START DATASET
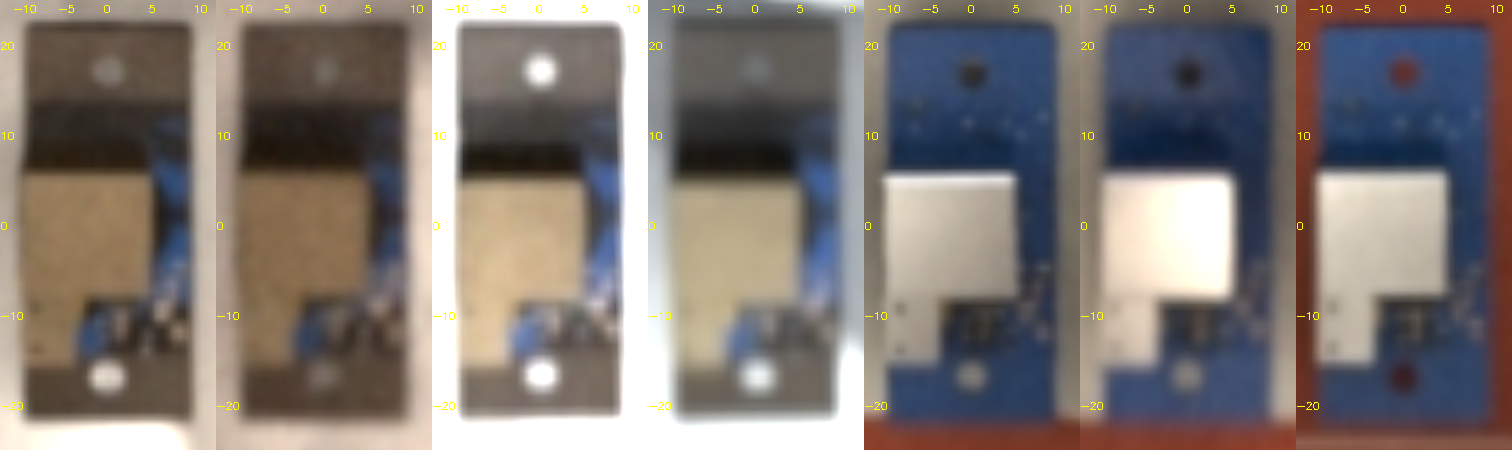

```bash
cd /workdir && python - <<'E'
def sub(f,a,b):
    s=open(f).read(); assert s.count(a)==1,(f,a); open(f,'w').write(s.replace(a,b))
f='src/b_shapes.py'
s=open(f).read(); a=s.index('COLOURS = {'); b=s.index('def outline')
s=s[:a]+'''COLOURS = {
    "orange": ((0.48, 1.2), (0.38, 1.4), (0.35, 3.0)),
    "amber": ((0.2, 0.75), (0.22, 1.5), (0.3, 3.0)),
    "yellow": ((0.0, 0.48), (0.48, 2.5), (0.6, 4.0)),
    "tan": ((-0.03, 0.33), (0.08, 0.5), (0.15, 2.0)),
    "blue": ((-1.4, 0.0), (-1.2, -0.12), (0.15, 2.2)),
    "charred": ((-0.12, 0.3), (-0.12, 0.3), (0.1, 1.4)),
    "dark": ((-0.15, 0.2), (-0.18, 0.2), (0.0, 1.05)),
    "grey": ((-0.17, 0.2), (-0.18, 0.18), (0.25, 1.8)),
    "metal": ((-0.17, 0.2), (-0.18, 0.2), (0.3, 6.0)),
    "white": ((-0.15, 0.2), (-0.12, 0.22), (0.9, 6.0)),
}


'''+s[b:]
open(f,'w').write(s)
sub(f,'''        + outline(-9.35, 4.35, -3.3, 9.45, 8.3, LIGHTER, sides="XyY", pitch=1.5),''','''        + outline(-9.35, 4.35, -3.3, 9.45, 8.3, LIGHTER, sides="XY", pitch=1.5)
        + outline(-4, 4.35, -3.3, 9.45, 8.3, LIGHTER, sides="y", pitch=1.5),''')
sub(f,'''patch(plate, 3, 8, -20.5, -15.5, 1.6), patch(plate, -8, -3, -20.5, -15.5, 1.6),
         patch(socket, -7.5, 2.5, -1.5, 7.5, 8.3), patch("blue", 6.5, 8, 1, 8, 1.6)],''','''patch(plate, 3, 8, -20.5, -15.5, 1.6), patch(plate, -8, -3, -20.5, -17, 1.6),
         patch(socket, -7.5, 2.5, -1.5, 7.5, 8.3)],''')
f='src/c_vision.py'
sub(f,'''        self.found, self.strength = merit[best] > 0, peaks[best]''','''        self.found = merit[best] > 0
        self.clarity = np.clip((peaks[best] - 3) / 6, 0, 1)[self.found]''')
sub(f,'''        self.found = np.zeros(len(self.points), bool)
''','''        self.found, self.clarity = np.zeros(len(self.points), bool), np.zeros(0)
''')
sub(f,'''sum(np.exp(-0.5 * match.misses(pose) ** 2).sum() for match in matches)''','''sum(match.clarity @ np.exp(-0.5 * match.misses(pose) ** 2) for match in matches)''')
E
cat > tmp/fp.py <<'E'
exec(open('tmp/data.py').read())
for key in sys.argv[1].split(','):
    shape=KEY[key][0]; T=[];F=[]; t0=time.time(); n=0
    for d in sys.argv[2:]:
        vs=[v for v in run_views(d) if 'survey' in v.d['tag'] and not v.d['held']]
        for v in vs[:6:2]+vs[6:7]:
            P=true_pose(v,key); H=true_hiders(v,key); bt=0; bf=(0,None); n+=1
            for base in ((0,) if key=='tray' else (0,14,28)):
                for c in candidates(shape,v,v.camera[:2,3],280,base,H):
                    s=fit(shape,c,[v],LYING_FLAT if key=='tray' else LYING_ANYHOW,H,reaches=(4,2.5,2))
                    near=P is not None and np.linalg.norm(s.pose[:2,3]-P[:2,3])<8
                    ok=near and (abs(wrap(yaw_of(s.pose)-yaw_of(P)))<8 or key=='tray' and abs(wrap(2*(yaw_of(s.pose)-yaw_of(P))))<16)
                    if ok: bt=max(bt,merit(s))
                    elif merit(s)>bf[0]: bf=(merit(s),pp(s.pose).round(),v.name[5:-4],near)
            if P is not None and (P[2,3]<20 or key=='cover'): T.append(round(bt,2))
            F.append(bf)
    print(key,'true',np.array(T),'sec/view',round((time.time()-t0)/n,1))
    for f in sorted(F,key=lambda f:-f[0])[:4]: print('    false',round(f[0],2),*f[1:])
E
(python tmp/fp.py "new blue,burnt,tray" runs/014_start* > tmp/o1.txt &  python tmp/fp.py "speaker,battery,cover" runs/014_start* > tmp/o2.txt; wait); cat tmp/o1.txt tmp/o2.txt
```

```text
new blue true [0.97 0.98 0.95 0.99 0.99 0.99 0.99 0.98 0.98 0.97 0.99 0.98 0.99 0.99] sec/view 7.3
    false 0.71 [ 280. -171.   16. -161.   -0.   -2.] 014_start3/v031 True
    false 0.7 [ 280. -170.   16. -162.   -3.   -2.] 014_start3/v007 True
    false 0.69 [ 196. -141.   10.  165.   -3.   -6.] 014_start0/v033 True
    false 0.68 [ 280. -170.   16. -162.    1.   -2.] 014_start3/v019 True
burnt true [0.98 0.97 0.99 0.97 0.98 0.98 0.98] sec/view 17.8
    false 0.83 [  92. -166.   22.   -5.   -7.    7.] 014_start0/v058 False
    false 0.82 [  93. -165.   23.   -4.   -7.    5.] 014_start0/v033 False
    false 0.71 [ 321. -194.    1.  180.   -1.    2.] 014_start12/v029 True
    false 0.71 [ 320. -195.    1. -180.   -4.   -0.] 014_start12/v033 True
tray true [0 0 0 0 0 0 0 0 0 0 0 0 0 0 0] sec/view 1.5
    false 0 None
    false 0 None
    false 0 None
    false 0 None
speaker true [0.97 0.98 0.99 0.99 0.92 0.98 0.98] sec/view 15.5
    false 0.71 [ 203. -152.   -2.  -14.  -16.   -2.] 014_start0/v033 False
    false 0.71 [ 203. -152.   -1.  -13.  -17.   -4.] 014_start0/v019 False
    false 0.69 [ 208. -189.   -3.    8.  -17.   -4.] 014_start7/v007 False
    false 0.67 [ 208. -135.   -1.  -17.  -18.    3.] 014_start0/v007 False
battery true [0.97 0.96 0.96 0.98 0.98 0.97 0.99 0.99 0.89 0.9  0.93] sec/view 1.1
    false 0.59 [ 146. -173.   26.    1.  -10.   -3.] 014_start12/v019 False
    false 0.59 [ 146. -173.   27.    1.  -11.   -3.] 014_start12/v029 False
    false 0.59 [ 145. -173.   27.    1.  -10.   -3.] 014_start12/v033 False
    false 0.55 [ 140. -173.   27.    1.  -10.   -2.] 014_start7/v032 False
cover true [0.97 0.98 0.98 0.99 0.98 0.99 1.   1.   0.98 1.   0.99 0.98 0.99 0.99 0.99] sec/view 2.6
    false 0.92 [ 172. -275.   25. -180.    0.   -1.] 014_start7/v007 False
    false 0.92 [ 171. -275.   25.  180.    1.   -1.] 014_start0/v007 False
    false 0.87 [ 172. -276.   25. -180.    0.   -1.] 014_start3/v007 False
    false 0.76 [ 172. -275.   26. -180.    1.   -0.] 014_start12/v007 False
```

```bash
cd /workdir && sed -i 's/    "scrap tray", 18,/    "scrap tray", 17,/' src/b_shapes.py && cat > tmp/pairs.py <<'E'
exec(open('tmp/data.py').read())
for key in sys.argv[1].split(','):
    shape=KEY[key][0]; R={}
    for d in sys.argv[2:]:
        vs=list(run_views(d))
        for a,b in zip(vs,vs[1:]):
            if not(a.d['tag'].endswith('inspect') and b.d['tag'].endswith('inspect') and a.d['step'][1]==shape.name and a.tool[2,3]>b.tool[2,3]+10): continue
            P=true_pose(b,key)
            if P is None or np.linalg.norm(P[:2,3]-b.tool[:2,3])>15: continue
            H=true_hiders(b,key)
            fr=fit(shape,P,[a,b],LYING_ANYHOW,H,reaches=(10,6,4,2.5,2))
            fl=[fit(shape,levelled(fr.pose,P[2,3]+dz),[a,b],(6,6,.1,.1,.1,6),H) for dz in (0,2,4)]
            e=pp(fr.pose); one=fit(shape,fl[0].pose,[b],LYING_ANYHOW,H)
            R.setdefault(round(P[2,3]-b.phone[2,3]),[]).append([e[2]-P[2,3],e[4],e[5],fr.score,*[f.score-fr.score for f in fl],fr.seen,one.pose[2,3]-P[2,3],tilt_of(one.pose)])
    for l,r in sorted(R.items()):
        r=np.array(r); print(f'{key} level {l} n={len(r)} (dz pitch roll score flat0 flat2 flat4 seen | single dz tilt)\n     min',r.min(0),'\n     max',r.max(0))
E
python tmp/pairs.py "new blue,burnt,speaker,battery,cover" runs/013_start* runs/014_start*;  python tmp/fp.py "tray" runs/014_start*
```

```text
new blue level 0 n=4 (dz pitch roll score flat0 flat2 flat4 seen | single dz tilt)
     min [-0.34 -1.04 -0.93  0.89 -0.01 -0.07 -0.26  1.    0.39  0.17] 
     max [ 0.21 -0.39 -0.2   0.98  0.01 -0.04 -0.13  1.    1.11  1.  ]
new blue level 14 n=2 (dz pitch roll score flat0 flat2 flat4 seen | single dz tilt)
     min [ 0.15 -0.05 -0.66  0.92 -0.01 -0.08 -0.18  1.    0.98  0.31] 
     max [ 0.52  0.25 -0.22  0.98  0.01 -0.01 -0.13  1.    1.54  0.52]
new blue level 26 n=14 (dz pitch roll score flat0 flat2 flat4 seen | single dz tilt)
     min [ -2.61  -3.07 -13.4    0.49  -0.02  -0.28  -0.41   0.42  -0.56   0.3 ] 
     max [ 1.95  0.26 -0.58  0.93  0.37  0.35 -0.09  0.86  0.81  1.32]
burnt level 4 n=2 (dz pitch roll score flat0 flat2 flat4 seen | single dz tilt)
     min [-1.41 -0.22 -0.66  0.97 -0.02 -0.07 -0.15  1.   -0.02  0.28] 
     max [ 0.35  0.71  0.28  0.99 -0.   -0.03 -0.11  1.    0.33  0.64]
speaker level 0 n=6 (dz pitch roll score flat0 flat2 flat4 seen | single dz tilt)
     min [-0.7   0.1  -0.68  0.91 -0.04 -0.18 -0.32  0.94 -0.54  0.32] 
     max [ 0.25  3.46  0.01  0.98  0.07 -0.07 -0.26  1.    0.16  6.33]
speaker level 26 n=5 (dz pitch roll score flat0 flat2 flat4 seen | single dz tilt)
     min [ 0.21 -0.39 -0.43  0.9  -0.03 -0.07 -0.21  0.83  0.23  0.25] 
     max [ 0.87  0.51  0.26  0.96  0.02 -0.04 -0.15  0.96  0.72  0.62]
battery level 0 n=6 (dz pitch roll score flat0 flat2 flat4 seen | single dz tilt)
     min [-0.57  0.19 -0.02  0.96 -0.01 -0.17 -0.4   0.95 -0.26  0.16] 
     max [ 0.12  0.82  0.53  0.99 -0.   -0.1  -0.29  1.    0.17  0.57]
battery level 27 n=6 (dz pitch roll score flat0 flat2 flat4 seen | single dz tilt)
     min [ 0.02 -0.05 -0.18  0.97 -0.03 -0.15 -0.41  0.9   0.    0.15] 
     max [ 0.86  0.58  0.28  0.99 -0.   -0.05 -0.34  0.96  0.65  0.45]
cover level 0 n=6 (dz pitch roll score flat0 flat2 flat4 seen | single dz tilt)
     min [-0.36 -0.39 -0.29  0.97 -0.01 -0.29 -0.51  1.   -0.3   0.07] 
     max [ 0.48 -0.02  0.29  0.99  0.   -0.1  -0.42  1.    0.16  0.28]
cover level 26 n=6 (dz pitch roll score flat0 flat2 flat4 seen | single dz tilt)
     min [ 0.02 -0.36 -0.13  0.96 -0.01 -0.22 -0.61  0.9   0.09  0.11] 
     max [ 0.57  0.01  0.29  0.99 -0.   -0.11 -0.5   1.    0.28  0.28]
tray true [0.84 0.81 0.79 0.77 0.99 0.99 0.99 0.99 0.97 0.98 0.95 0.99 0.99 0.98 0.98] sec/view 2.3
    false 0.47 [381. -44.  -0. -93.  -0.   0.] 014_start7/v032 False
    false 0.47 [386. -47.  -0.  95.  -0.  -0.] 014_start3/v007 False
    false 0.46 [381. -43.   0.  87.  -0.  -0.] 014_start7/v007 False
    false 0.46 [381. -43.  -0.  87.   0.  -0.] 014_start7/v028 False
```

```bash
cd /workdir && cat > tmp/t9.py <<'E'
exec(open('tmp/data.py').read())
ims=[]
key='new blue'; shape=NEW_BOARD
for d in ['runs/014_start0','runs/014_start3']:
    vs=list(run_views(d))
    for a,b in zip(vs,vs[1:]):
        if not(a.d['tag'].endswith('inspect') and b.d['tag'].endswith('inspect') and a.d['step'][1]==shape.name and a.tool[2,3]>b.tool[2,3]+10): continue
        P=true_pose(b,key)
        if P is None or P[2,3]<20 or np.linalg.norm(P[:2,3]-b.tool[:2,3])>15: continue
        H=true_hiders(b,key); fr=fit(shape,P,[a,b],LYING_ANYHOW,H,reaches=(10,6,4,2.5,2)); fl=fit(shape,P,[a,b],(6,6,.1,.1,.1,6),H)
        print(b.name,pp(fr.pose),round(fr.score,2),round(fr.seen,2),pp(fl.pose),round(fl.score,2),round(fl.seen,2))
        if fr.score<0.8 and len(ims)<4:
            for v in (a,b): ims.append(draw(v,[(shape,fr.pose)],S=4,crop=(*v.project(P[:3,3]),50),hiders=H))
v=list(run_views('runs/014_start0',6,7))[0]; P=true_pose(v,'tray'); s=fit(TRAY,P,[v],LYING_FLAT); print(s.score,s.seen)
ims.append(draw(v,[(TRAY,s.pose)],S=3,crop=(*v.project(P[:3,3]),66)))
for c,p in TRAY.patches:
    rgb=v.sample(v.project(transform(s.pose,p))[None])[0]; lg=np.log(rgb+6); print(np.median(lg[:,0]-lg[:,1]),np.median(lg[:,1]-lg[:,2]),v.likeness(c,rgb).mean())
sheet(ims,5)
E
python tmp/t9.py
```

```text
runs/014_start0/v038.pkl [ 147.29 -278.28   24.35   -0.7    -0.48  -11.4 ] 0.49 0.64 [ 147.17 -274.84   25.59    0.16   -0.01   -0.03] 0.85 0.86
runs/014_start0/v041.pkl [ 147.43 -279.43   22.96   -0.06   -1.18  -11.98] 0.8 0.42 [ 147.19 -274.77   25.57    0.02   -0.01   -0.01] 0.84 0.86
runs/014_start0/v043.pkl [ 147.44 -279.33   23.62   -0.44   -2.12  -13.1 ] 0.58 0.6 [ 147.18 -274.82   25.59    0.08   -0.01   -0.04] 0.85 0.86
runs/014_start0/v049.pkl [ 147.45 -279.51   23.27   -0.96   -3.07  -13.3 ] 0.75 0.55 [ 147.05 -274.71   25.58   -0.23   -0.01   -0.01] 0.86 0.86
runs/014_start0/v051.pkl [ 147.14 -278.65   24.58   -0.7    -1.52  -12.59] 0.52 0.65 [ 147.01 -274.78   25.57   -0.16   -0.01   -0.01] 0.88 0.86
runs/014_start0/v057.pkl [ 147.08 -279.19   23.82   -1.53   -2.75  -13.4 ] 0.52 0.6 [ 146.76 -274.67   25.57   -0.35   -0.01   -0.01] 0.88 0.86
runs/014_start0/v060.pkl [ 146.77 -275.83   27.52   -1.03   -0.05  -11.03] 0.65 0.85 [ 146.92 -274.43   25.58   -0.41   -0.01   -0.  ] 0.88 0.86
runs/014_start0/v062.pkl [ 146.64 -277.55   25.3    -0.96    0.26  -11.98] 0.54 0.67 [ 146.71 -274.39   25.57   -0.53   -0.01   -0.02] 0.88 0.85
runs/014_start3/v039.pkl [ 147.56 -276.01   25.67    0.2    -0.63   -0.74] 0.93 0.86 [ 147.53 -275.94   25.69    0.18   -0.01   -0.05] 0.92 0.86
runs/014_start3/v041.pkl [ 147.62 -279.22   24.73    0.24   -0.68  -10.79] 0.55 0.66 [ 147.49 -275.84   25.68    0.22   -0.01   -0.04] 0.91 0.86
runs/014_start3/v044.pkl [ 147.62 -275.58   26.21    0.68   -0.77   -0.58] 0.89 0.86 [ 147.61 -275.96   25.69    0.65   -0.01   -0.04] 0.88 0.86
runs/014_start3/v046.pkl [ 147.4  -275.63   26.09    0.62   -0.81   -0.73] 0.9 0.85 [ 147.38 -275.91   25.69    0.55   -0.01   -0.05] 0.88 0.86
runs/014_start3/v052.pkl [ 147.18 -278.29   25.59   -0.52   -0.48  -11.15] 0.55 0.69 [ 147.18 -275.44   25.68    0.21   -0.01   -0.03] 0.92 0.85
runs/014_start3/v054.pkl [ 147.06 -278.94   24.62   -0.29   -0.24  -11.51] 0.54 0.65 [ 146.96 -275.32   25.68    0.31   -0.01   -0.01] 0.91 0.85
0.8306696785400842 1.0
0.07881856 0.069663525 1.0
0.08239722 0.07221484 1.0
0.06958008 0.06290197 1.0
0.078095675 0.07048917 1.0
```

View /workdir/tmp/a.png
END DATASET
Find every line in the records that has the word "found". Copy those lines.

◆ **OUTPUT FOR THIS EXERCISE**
sub(f,'''        self.found, self.strength = merit[best] > 0, peaks[best]''','''        self.found = merit[best] > 0
        self.clarity = np.clip((peaks[best] - 3) / 6, 0, 1)[self.found]''')
sub(f,'''        self.found = np.zeros(len(self.points), bool)
''','''        self.found, self.clarity = np.zeros(len(self.points), bool), np.zeros(0)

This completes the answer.